The Court then said that the first right (being the right of the secured creditor to take action against the property of the company pursuant to its security) was not compromised by the DOCA. That the Court said was consistent with the requirement of section 444D of the Act.  The Court went on to say however, that the right to take action under AGI’s security was only exercisable where there existed a payment obligation by Dalesun. Of course that payment obligation (the first right) had been compromised by the deed.

In short, the judgment said the right of the secured creditors under the security survived the operation of the deed. But the right could not be exercised!

AGI went on to point out that the conclusion was unfair in that it did not receive notice of the holding of the meeting. Accordingly, it had no say in the decision to approve the deed.

A fair summary of the judgment is found in the passage where the Court said it doubted that section 444D:

“…should be construed by reference to the position of a secured contingent creditor of a guarantor who, subjectively unaware of the guarantors deed of company arrangement, continued to supply goods to the principal after the effectuation of the deed of company arrangement.”

Conclusion

The comfort of holding a secured guarantee has been thrown into doubt by this decision.

If a corporate guarantor enters into a DOCA the holder of the guarantee would be well advised to enter into a new guarantee with the guarantor.
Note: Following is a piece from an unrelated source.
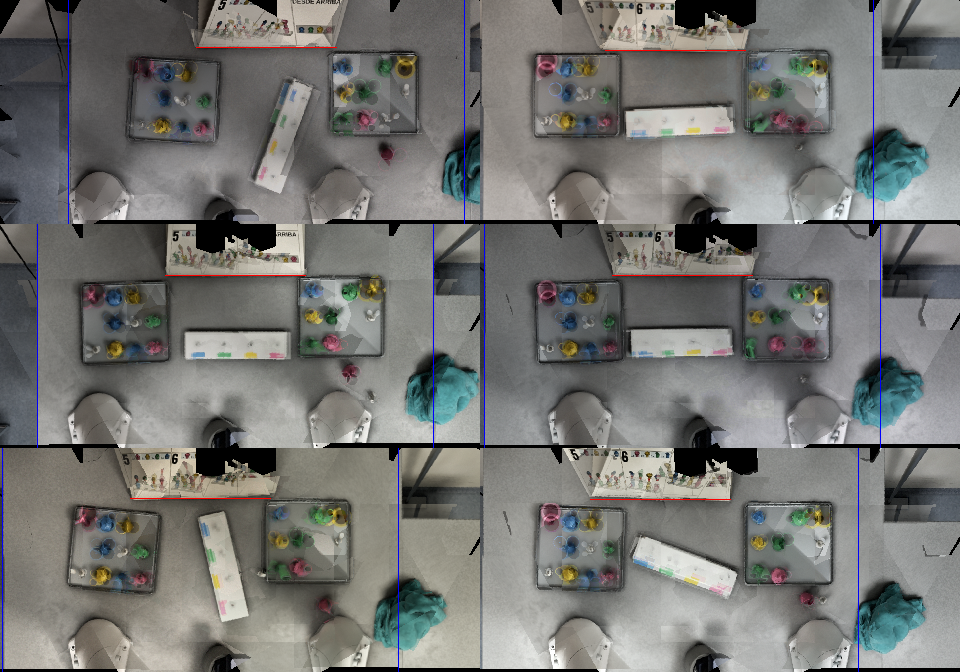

If this is not effectuated then any claim it has under the guarantee will be caught by the DOCA with respect to the guarantor, whether or not it holds security.

Similarly if the holder of the guarantee wishes to retain its security it will need to enter into a new security at the time of entering the new guarantee.

This decision has grave ramifications for people holding guarantees and/or secured guarantees and in the absence of action may adversely affect rights in a way not previously contemplated.